This caused Beverly to stop.

“No, Beverly,” he called out to her. “I’m not.”

She started walking again, but I didn’t feel any more at ease.

“Then why-”

“I don’t necessarily have to leave physically, Kennedy. I could be incapacitated. I could get…sick…”

I scoffed to show him that simply didn’t seem probable. Not him. Not with that body.

It didn’t deter him. “You will be the one to defend everyone else when I’m…if I’m no longer…capable of it. You’re the only one with the skill set able enough.”

“Ummm…,” Doc mumbled, openly offended.

“Doc will be helpful too,” Harrison added, but it was primarily to placate him.

What Harrison said was correct. By way of hierarchy in combat, I was second-in-command, whether I liked it or not. Yet there was something else he wasn’t telling me. Something that unnerved him, that kept causing him to stutter and search for the right words to convince me. So I couldn’t let it go.

“It just doesn’t make sense, Harrison.”

“Hey, Doc?” he said quickly, redirecting his attention from me. “Can I have one of those cupcakes now?”

He smirked, dug a package from his pocket and tossed it to Harrison, who began removing the two small cakes.

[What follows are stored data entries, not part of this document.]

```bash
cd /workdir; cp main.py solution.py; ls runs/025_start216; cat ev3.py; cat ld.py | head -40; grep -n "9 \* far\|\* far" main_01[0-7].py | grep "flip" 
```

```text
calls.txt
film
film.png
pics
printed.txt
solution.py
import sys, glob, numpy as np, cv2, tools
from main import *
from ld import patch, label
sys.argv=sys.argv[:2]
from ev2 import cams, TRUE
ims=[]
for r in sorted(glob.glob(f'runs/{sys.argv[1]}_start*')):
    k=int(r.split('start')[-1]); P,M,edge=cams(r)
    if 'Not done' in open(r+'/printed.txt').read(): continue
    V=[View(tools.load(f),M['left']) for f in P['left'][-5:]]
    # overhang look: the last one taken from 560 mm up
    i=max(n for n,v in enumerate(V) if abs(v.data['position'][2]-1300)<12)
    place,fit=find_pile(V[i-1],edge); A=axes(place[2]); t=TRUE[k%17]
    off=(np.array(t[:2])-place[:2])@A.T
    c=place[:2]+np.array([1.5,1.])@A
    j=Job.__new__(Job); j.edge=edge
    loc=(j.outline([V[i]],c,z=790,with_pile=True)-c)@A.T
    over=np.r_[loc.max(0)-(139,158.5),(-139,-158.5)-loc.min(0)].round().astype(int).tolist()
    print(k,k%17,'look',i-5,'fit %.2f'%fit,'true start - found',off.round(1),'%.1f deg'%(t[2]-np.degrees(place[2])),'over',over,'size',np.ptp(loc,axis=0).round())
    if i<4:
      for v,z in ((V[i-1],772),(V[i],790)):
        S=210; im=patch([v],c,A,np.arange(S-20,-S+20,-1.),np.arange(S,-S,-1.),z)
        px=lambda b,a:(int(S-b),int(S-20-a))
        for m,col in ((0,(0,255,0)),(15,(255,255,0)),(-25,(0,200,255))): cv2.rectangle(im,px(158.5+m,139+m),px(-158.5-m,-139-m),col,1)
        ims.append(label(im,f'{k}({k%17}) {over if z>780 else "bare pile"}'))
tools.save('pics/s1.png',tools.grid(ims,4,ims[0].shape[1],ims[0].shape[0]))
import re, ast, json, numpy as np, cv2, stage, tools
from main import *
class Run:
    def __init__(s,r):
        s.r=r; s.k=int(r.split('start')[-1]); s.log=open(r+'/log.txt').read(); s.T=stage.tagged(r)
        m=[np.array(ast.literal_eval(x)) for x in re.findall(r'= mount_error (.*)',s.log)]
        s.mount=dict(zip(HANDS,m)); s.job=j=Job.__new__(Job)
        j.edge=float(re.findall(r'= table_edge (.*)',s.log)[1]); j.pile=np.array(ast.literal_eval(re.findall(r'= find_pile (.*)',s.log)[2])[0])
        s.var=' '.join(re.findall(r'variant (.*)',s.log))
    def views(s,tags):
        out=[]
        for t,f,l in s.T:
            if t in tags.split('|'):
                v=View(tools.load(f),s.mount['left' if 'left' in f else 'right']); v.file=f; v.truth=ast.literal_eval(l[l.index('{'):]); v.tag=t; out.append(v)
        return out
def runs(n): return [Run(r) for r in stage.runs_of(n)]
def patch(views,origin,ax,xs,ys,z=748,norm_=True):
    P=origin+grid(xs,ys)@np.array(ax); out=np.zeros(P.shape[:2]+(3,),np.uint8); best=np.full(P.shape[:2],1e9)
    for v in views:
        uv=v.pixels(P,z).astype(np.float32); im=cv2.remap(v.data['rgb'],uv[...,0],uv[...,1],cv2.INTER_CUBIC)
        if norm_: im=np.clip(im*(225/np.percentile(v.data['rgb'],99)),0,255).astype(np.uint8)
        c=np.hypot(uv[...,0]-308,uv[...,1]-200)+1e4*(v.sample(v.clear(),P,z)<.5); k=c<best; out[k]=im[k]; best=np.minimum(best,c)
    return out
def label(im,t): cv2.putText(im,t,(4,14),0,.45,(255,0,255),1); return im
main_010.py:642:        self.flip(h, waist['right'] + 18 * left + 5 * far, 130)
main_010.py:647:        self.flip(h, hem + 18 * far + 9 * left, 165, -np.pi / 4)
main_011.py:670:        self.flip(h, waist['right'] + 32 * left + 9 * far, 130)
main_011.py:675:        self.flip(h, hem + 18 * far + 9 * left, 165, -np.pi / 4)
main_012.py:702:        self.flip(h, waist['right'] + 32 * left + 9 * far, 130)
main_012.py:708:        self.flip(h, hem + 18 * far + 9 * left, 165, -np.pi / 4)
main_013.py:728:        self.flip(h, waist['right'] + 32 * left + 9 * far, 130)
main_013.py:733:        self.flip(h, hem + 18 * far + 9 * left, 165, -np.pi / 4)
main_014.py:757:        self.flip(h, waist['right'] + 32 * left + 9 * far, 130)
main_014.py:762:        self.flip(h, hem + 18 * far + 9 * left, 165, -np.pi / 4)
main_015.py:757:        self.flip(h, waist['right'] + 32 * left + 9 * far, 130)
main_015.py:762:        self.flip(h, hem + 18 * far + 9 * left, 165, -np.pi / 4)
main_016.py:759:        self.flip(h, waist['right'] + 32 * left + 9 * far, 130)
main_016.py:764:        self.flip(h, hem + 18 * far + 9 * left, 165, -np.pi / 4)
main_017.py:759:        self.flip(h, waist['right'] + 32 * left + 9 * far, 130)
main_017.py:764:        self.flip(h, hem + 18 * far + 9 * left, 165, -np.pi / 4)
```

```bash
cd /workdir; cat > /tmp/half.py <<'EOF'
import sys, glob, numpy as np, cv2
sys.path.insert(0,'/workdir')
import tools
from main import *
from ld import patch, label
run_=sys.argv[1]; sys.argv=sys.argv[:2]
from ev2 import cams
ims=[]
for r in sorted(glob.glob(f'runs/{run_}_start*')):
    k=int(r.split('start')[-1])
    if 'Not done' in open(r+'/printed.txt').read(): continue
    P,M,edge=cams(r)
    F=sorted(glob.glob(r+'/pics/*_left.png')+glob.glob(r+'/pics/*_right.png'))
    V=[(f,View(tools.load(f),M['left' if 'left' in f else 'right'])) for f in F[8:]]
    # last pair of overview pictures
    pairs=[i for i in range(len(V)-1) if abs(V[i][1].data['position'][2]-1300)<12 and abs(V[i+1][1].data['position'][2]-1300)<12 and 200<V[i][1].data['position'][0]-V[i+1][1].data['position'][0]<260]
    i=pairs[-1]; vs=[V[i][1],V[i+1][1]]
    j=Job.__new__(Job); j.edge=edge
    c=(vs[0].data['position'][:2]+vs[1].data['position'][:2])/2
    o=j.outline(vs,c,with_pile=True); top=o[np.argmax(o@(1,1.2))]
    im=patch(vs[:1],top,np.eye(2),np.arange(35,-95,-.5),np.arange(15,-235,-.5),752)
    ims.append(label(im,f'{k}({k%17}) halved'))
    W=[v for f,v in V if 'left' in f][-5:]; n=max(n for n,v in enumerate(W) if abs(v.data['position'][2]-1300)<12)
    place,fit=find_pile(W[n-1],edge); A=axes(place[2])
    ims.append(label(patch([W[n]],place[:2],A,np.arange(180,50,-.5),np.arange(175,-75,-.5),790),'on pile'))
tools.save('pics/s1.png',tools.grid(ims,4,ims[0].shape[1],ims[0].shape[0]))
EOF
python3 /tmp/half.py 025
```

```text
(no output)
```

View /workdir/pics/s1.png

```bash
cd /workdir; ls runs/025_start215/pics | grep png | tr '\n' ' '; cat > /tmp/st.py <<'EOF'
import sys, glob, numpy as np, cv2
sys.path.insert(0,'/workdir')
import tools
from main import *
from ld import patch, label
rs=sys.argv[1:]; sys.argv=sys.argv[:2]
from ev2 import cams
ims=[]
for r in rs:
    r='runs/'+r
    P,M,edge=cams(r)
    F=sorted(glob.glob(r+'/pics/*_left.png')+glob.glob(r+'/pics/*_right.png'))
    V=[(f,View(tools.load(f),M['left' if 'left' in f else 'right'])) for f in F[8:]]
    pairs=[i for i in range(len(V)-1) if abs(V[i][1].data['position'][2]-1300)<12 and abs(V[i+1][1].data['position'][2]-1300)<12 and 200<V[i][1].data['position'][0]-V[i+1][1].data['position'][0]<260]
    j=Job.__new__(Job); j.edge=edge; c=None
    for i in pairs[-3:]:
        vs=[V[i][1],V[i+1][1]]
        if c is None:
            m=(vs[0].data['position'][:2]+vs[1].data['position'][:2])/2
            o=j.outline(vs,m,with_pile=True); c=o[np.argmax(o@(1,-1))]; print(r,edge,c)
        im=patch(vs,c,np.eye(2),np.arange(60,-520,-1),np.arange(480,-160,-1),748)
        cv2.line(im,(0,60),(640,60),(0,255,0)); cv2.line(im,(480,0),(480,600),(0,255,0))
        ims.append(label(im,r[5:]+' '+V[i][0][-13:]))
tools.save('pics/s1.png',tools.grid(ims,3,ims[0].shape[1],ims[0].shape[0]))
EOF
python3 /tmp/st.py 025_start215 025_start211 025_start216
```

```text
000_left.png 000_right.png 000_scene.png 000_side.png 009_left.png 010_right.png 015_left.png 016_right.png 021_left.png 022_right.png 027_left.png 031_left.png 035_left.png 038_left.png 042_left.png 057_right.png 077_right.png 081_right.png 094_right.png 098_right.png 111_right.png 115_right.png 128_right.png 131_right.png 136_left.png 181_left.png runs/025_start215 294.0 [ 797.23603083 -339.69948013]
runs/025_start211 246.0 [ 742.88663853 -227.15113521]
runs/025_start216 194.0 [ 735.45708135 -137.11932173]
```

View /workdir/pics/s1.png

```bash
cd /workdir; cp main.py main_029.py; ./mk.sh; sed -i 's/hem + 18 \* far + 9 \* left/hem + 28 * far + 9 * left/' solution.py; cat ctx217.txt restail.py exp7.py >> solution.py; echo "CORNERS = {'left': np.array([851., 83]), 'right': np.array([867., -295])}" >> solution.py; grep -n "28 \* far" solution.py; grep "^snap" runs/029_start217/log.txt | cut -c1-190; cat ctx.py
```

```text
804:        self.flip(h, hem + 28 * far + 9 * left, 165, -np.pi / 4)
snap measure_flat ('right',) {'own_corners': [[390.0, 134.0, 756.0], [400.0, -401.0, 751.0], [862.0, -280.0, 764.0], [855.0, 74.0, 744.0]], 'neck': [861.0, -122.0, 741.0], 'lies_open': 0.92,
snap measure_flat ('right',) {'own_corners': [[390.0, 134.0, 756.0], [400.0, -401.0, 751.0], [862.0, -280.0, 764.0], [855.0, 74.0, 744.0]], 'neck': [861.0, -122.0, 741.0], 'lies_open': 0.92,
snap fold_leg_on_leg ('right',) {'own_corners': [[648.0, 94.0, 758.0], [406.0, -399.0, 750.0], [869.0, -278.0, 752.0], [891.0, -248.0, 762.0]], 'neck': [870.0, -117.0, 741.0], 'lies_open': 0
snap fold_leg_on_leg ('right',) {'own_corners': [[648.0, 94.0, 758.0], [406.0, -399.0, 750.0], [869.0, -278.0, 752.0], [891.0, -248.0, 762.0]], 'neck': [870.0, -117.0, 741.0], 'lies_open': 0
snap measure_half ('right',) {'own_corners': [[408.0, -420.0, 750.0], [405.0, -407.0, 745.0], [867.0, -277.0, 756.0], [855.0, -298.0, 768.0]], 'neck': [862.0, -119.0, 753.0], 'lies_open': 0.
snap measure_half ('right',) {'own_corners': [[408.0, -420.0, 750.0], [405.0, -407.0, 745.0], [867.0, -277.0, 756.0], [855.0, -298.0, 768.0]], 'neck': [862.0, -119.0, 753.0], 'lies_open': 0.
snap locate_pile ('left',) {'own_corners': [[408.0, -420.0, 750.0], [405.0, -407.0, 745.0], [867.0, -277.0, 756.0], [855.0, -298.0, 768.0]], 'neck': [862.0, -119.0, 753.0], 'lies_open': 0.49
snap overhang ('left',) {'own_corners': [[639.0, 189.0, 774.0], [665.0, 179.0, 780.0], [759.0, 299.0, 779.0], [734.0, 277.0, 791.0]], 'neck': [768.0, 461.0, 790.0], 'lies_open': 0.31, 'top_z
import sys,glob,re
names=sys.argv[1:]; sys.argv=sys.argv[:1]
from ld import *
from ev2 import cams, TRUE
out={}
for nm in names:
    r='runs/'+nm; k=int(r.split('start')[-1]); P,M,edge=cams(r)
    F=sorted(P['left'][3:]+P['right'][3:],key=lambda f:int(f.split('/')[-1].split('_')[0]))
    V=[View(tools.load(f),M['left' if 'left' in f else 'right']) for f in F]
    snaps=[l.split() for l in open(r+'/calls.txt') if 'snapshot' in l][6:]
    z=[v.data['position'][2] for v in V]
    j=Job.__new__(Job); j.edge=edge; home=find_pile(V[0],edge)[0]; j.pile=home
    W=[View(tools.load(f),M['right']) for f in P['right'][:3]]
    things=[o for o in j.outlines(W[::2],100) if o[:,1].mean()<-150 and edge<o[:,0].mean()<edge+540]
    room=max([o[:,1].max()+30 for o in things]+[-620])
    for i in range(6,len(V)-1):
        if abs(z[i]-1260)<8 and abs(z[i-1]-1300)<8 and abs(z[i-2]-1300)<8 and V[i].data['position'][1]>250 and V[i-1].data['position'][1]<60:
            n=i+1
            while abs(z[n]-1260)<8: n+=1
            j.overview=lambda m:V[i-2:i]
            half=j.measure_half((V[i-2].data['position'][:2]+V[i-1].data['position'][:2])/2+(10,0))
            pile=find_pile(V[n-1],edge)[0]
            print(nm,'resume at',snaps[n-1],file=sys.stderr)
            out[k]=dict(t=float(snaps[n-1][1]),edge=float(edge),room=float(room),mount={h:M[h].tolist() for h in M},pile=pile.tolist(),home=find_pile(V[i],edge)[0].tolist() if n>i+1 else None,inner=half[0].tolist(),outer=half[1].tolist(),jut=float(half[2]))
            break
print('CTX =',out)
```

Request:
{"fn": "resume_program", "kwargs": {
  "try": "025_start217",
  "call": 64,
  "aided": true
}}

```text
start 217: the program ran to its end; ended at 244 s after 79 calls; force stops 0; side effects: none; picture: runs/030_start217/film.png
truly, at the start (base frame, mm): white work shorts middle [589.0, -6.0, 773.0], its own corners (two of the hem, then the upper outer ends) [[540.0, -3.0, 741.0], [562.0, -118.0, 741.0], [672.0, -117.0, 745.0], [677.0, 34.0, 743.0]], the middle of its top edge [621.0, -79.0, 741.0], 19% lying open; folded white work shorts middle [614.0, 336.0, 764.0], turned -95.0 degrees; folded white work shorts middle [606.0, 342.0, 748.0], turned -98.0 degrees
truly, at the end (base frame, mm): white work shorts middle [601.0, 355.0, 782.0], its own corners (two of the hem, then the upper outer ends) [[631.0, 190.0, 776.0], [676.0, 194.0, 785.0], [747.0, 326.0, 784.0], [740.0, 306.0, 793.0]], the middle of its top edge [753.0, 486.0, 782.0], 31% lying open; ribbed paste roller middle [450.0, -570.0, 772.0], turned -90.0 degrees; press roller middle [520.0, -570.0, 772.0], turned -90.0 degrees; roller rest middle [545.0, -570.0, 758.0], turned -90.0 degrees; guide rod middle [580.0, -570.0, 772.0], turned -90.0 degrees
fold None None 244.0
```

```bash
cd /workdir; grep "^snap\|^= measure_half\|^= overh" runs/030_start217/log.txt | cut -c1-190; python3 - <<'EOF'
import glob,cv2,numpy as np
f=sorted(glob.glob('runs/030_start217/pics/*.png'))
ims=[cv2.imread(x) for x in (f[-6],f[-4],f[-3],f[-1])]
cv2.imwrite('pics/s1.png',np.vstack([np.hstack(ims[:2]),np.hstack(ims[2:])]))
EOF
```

Knowing they were intended for me, I gave Doc a solid glare. He shrugged it off.

It worked. I was too busy consuming my meal over the next few minutes. But on my last bite, as I secretly savored the final swallow, we rounded the corner of a stretch of highway and I froze in place. Beverly was already leaning forward, squinting into the woods with perplexity.

“I think… I think there’s…,” she muttered.

“Someone in there?” Mei asked in a rush.

“Some
thing
in there,” I corrected her.

The slats of horizontal wood stood unremarkably and unobtrusively just off the side of the road.

“Is that a house?” Doc asked, having joined the rest of us in assessing it from afar.

“Probably a building to hold some type of electrical equipment,” Harrison said.

“Yeah,” Doc replied, contemplatively. “Yeah, right…”

“Do you think it’s…,” Mei began, but hesitated to focus on answering her own question. “Safe?”

“There’s only one way to find out,” Harrison said. “The rest of you can stay here if you want. I’ll give you a signal if it’s all clear.”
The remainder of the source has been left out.